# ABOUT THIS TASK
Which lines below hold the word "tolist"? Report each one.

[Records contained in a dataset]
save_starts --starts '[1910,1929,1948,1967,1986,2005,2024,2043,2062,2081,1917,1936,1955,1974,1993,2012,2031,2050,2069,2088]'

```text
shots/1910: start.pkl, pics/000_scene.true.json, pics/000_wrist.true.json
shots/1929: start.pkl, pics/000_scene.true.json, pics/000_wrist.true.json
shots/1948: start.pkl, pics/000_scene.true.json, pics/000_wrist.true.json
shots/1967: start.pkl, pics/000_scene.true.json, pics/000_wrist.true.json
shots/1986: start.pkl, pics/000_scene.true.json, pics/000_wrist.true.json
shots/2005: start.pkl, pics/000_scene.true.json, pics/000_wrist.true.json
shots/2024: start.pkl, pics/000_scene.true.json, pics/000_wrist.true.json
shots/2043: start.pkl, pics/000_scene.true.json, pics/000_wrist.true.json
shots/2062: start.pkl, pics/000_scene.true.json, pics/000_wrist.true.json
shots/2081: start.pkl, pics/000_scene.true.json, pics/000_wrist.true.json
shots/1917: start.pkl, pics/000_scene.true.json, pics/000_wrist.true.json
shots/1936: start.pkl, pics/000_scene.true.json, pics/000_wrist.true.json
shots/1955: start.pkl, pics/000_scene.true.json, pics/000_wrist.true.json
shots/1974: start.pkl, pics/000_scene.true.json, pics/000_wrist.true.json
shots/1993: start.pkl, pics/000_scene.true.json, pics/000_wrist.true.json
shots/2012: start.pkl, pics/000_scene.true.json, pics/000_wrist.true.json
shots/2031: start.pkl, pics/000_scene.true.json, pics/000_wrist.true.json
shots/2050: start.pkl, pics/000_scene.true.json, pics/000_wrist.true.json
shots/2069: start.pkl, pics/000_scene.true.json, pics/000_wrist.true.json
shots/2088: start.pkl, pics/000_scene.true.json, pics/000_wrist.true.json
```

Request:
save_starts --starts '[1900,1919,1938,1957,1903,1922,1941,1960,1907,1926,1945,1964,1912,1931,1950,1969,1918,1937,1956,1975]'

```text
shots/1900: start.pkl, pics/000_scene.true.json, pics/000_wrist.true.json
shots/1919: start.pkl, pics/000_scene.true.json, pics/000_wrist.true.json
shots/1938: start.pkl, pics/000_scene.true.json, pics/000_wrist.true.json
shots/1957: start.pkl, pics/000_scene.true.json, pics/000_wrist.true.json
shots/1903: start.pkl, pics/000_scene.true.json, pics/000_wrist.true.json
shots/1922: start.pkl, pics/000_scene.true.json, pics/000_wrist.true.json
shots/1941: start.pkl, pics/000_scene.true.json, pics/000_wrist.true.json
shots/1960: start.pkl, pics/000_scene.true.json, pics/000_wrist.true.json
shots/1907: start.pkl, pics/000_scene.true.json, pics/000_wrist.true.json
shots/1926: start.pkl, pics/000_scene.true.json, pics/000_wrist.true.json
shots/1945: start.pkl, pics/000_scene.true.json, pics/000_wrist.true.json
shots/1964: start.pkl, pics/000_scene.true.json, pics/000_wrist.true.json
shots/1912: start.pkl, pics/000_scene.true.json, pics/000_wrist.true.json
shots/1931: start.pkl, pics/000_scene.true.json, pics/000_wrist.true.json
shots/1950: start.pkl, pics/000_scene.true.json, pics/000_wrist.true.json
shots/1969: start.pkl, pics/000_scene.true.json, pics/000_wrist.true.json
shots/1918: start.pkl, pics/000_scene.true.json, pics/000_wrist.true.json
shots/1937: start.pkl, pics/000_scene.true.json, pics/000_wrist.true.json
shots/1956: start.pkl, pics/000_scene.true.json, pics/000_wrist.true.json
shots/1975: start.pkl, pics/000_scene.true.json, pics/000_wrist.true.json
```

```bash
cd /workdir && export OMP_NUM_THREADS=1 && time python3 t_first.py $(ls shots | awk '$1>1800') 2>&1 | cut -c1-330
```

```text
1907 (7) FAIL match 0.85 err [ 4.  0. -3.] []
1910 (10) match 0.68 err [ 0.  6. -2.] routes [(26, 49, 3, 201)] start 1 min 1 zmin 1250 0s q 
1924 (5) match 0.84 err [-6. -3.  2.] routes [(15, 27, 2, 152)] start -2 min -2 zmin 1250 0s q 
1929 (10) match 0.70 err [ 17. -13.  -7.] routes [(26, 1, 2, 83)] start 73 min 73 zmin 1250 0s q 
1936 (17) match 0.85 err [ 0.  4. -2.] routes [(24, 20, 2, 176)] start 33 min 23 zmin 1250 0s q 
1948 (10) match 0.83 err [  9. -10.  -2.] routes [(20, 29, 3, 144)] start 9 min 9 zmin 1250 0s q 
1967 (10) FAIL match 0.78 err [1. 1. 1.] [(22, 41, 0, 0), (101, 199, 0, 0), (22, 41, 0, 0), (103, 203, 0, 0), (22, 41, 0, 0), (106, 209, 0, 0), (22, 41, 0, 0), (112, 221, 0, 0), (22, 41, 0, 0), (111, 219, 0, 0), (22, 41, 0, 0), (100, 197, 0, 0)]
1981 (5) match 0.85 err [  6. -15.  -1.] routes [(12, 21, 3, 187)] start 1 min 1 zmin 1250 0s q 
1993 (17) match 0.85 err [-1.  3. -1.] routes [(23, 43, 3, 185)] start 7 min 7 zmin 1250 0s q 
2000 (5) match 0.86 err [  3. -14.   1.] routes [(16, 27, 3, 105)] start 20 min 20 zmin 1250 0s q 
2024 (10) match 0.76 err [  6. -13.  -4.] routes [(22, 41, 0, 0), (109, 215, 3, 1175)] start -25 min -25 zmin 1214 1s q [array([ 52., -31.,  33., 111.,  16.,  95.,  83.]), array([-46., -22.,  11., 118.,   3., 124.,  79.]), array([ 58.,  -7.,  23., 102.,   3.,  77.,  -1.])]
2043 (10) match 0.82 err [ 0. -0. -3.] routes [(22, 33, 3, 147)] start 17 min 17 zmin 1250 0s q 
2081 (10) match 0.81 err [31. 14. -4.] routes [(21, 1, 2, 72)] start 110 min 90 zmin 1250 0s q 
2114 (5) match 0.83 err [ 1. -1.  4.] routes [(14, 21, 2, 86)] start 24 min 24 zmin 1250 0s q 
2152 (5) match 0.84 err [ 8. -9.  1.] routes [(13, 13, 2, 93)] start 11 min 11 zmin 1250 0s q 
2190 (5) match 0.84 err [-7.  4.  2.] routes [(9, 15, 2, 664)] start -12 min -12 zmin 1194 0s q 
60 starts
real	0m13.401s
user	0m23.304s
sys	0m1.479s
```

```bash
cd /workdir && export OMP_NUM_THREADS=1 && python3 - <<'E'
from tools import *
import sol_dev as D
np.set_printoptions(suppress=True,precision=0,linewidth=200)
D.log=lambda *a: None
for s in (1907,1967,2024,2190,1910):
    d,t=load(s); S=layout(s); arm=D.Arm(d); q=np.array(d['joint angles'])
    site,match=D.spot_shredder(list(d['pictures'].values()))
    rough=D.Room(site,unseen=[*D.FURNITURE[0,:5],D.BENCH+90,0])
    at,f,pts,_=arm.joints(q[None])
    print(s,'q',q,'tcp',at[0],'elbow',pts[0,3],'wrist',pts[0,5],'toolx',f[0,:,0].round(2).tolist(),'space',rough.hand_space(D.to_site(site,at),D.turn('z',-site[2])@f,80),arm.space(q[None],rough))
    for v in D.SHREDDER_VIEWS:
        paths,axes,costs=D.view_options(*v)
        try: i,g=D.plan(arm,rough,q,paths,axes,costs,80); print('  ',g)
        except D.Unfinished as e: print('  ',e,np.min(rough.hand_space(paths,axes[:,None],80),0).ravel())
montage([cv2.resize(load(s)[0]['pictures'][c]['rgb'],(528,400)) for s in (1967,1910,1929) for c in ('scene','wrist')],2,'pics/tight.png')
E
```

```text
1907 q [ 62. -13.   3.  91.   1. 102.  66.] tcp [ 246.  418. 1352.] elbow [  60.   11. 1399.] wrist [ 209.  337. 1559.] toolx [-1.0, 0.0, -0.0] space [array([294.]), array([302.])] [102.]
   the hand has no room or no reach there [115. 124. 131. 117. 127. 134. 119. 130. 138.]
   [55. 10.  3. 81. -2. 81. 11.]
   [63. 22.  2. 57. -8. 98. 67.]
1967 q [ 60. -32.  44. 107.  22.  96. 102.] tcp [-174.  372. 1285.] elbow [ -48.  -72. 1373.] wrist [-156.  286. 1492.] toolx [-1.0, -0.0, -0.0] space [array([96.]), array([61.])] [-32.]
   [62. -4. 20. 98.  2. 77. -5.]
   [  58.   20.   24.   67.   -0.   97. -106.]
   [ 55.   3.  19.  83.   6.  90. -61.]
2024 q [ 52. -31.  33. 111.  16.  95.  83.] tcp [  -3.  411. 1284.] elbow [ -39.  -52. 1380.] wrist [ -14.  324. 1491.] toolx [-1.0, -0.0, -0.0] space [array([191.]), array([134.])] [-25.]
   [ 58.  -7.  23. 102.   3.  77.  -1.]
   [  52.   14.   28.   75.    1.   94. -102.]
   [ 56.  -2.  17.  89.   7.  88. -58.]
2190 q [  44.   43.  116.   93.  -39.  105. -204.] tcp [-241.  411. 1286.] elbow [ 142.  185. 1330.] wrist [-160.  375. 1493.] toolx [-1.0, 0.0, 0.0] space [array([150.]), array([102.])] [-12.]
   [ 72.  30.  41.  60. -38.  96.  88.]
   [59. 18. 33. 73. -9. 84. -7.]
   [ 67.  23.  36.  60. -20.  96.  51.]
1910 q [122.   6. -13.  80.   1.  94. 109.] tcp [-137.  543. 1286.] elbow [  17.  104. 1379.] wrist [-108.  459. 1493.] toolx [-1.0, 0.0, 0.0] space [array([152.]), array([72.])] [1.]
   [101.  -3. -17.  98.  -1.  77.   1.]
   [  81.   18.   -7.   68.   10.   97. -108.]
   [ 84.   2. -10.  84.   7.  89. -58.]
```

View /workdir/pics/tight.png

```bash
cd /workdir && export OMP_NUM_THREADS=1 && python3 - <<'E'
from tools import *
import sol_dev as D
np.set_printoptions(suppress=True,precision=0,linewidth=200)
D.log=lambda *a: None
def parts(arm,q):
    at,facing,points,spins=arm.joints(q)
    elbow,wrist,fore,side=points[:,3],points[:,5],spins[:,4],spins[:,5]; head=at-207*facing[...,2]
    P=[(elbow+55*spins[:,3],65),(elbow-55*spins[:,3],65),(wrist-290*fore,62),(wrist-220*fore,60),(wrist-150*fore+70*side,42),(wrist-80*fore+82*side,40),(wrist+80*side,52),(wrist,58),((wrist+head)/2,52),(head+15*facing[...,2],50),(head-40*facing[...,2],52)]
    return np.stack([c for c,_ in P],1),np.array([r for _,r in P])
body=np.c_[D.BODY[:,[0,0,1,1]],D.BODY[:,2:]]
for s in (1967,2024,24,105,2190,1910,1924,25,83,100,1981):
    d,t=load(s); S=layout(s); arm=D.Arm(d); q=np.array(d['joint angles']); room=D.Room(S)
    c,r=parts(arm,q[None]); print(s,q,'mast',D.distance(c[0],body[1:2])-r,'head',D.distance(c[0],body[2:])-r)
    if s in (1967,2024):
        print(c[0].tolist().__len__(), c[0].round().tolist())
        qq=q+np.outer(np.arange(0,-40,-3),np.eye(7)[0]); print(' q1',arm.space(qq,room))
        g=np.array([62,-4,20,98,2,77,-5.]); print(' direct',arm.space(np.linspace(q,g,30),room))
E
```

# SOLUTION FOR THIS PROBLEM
    print(s,'q',q,'tcp',at[0],'elbow',pts[0,3],'wrist',pts[0,5],'toolx',f[0,:,0].round(2).tolist(),'space',rough.hand_space(D.to_site(site,at),D.turn('z',-site[2])@f,80),arm.space(q[None],rough))
        print(c[0].tolist().__len__(), c[0].round().tolist())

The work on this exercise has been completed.